European consumers: Still firmly in the woods

This explains the widespread excitement about the apparent V-shaped recovery in European retail sales that has materialized since governments across the region lifted lockdown restrictions from late April onwards. Several major European economies including heavyweights such as Germany, France, the Netherlands and the UK have returned to or even exceeded February - i.e. pre-crisis - retail sales levels.

Strikingly, the pace of the current retail recovery far exceeds what we saw in the wake of the Great Financial Crisis and the Eurozone debt crisis.

But a V-shaped retail recovery in the immediate crisis aftermath does not make a V-shaped private consumption recovery. In particular, we see three reasons why the consumer recovery in Europe will look quite detached from the trend in retail trade:

1. Retail sales ≠ private consumption: In fact, retail sales are not a very good proxy for the pulse of the consumer. After all, they make up only around 45% of private consumption, with the remainder consisting above all of housing-related expenses as well as services. It is the latter (around 25% of the total) that will be disproportionately more affected in the current crisis as “social expenditure” is cut back out of lingering contagion fears. 

A better gauge for private consumption prospects is therefore consumer confidence, which still remains quite depressed, registering below the long-term average across European economies, alongside sky-high saving intentions.

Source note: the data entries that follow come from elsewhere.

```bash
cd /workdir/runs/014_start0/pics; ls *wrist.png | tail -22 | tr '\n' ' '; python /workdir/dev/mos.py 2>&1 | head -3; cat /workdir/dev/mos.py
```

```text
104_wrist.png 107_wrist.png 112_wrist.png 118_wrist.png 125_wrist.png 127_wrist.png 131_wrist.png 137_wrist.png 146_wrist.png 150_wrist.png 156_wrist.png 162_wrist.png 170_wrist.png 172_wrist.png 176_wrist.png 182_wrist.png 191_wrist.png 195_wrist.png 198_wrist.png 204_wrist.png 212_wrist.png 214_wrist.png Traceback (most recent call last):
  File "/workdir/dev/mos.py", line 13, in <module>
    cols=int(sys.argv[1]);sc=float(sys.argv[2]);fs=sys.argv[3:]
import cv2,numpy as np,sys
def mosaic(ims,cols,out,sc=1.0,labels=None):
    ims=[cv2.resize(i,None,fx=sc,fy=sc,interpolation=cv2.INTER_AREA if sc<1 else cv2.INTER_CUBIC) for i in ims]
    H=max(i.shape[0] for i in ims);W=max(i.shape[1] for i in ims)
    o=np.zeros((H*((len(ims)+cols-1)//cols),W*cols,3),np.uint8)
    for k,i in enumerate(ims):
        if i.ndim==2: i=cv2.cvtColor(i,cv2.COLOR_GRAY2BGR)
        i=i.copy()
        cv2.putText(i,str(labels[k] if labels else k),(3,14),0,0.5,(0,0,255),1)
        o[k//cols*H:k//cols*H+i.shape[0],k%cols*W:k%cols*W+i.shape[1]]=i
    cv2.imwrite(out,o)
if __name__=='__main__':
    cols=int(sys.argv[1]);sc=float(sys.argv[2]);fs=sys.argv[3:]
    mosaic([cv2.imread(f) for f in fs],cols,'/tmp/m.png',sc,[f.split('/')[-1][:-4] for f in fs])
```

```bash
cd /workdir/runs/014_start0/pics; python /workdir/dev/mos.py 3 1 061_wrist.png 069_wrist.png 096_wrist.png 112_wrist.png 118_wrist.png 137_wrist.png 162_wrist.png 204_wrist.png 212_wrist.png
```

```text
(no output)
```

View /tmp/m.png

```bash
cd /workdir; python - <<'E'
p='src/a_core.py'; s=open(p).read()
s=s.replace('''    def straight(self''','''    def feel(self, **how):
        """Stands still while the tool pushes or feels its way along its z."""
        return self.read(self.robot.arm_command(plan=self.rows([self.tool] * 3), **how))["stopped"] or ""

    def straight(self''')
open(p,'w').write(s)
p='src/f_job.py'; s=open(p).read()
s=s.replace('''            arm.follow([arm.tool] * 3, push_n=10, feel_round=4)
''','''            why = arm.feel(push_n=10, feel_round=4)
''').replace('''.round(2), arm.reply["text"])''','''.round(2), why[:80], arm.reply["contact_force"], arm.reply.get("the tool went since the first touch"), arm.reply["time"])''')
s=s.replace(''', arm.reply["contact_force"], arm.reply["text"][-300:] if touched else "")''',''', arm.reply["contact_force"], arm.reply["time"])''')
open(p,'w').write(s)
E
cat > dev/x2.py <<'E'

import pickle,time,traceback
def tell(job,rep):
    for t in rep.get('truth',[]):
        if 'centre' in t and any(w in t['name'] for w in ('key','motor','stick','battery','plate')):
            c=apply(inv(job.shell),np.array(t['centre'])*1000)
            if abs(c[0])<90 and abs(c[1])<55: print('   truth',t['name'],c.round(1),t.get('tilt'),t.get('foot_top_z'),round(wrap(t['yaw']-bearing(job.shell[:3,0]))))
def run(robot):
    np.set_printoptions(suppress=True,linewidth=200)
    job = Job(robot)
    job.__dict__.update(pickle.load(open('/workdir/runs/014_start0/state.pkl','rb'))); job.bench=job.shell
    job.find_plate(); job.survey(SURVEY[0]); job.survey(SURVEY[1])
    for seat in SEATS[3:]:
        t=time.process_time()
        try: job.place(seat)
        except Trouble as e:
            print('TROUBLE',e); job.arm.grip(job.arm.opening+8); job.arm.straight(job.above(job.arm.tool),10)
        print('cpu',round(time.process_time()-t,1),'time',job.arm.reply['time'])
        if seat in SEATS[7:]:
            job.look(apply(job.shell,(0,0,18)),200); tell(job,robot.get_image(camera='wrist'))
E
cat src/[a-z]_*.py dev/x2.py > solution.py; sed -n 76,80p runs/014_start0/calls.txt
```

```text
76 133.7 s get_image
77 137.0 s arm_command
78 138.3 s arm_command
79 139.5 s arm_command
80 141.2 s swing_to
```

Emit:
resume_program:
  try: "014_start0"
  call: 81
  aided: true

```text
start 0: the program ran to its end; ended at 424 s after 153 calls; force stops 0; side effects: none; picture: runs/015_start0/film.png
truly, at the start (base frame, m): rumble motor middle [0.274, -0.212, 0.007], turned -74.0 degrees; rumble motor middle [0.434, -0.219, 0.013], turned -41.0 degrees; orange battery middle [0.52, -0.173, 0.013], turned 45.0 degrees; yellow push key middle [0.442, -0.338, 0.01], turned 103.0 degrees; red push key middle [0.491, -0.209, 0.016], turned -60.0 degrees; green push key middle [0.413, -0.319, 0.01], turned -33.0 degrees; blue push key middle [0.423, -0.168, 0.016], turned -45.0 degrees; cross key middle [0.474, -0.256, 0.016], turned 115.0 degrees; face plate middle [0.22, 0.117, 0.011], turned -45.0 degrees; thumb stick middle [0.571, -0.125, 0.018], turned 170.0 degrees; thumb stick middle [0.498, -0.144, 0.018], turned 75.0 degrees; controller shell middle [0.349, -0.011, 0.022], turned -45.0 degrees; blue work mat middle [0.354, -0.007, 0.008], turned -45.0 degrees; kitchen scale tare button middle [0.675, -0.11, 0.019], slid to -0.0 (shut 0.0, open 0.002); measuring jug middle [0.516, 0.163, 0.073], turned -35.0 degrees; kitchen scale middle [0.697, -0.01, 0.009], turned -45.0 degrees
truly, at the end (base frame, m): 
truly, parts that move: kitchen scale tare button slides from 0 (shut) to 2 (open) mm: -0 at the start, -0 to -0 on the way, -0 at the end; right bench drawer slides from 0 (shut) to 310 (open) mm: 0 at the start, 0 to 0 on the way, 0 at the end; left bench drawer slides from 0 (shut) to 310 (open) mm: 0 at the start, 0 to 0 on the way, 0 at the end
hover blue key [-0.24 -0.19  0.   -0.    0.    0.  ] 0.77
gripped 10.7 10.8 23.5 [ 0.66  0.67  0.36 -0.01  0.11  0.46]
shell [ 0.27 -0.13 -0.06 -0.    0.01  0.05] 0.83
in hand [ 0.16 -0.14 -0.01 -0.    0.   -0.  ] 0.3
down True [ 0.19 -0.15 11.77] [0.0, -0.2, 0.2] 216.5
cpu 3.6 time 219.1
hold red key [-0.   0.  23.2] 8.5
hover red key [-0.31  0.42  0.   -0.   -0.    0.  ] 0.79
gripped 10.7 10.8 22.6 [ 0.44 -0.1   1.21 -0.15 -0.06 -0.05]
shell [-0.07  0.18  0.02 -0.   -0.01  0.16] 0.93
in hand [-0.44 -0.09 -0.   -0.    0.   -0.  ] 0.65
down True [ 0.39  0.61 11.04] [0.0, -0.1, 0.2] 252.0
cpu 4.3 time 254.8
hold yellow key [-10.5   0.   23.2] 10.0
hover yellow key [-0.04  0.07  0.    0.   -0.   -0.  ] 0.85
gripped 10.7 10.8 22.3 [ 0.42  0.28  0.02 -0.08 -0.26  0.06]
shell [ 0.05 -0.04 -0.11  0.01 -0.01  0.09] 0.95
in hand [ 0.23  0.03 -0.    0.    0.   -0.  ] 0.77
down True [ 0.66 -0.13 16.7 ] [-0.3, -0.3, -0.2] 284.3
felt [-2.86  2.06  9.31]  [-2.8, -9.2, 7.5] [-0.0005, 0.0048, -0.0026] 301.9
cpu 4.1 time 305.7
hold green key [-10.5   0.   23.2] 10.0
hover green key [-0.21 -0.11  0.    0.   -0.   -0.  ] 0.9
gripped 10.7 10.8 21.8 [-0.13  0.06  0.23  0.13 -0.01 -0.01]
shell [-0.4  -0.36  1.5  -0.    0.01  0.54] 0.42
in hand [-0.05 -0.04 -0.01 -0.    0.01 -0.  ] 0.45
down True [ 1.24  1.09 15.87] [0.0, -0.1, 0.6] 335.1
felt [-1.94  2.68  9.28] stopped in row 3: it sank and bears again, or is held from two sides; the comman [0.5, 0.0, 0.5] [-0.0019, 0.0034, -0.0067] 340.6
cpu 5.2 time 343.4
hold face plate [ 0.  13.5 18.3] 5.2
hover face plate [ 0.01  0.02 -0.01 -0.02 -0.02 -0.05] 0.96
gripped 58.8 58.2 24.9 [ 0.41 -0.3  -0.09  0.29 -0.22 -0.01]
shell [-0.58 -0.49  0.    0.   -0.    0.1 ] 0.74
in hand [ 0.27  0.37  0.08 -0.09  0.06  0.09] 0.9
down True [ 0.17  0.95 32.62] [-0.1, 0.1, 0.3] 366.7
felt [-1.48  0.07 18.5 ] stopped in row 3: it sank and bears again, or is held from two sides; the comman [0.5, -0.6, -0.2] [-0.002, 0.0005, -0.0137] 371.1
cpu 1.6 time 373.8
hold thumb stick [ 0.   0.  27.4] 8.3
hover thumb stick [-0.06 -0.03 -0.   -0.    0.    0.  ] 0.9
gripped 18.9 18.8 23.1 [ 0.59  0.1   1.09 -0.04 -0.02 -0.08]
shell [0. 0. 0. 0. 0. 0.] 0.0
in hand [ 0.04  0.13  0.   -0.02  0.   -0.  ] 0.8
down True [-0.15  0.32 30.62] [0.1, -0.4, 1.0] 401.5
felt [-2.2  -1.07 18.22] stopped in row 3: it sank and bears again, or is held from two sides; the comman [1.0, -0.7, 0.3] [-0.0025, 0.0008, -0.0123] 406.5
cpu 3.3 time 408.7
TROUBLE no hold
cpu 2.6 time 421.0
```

2. Doomed durables – prepare for a W-formation in retail trade: The sharp rebound in retail trade has been propped up by a temporary boost in durable goods, which is unlikely to continue. For instance, furnishings and recreation & culture goods proved quite resilient in Q2 as consumers spent more of their disposable incomes on beautifying homes and gardens and setting up virtual offices during the lockdowns. Moreover, the temporary VAT reduction in Germany added additional tailwind. However, we don’t think that spending on these durables (around 11% of total private consumption), which tends to be closely related to the cycle, can remain immune to the Covid-19 downturn for much longer. 

This is particularly true with unemployment set to rise further over the coming months as income-support schemes are phased out and insolvencies are expected to pick up. In fact, it is time to acknowledge that even without a meaningful second infection wave the V-shaped rebound in retail trade will turn out to be solely the first leg of a W-shaped recovery formation.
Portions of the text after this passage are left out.